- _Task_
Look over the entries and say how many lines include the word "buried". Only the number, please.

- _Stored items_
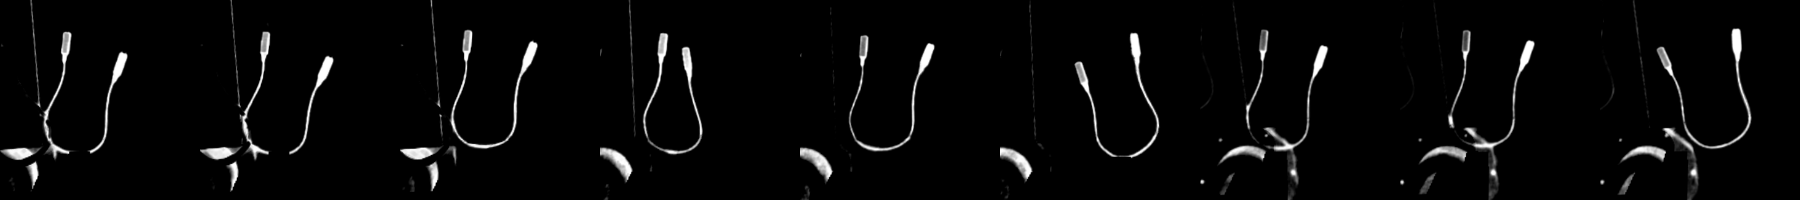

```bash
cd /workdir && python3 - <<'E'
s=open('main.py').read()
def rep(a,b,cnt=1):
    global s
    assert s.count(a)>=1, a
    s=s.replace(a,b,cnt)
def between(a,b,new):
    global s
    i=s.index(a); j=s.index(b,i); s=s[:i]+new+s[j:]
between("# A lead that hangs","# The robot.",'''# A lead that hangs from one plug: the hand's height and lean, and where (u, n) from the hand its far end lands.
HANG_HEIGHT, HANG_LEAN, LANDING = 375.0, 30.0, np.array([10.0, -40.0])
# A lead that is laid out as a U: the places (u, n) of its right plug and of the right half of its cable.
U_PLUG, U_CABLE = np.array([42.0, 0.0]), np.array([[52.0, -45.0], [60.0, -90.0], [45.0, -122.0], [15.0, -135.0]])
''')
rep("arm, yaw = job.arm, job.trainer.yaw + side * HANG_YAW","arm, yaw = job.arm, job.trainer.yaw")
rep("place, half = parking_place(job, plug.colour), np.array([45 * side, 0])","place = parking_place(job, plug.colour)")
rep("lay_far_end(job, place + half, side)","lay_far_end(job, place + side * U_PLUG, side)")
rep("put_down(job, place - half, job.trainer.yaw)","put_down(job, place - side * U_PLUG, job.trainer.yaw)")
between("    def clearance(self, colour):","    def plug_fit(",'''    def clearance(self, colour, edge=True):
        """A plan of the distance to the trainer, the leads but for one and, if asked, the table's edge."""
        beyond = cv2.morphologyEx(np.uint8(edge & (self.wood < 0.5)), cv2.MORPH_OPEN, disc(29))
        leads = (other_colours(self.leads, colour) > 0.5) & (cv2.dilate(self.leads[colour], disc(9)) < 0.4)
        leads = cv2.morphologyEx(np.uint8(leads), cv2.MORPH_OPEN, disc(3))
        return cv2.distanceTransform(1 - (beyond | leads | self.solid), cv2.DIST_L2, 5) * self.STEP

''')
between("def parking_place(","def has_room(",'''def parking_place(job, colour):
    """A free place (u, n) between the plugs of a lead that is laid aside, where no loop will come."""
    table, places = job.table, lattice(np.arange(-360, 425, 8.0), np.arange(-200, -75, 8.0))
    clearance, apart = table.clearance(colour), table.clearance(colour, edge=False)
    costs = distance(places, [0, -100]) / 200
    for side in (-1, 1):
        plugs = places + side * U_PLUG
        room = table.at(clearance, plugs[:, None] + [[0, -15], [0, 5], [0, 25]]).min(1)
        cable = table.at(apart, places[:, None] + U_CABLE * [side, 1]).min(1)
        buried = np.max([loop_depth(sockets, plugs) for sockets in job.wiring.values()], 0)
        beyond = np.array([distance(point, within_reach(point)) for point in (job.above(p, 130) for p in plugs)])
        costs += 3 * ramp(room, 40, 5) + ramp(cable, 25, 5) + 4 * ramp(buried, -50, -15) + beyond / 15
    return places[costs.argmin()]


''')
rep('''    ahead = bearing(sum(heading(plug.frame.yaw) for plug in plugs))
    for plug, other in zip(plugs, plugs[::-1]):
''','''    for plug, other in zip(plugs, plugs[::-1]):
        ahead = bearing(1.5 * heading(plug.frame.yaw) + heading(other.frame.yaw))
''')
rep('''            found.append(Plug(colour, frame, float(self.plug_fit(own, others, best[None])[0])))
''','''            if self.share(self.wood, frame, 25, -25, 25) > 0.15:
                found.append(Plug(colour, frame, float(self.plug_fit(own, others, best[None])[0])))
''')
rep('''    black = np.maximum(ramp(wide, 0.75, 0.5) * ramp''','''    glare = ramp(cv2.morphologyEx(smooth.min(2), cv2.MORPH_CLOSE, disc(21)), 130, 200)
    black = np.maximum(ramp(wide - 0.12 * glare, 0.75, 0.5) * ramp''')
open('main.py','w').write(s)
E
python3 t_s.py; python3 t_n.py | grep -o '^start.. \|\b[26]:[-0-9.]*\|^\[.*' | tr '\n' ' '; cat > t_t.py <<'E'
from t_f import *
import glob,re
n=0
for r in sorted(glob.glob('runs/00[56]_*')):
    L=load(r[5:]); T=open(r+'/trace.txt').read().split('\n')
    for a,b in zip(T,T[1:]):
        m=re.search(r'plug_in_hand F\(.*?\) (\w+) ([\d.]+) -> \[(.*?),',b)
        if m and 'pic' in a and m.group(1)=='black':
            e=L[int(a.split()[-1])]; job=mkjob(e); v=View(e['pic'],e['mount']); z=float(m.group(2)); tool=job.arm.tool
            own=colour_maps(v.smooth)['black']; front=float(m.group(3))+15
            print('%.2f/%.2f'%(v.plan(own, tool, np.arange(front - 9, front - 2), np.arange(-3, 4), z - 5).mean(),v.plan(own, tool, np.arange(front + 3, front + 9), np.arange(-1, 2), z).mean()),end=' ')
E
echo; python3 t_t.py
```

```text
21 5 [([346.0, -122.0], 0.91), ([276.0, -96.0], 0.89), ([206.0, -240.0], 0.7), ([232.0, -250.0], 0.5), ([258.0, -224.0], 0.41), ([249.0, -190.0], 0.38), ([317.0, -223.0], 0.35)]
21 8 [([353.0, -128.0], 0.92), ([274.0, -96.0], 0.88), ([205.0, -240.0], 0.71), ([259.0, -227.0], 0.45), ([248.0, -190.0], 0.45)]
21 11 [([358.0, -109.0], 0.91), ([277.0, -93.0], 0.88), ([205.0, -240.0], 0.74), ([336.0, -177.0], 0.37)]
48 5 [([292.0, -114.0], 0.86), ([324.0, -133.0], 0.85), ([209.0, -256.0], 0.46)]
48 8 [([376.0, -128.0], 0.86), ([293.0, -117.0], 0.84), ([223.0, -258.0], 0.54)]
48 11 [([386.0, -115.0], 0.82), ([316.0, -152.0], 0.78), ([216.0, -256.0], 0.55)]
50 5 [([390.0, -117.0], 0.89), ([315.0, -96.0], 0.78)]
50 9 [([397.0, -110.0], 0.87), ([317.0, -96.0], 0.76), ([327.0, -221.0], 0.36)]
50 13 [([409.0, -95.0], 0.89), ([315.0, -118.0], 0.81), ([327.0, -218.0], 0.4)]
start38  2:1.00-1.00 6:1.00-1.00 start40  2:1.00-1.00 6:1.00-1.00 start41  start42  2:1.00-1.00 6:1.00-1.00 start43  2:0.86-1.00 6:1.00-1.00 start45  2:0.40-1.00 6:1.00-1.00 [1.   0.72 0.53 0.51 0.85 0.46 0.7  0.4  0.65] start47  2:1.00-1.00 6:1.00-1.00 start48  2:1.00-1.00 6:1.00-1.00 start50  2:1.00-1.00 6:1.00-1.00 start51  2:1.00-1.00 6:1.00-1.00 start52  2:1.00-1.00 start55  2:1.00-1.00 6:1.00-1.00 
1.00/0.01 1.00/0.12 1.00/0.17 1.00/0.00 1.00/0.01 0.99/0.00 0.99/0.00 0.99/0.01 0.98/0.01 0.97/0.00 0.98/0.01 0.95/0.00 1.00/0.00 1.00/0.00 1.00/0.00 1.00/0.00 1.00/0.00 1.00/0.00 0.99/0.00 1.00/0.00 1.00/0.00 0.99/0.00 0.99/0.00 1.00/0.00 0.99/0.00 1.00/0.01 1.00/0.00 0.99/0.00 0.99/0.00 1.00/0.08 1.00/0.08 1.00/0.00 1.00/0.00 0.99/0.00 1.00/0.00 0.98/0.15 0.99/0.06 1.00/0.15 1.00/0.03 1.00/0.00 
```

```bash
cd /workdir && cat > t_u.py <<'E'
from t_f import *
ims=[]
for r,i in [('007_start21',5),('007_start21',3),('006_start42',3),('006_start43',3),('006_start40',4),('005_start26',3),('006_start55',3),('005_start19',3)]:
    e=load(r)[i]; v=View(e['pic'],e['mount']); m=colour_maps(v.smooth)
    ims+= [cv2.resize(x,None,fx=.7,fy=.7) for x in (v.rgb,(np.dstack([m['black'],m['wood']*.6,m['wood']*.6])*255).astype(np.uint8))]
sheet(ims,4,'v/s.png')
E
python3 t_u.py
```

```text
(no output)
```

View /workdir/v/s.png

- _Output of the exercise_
2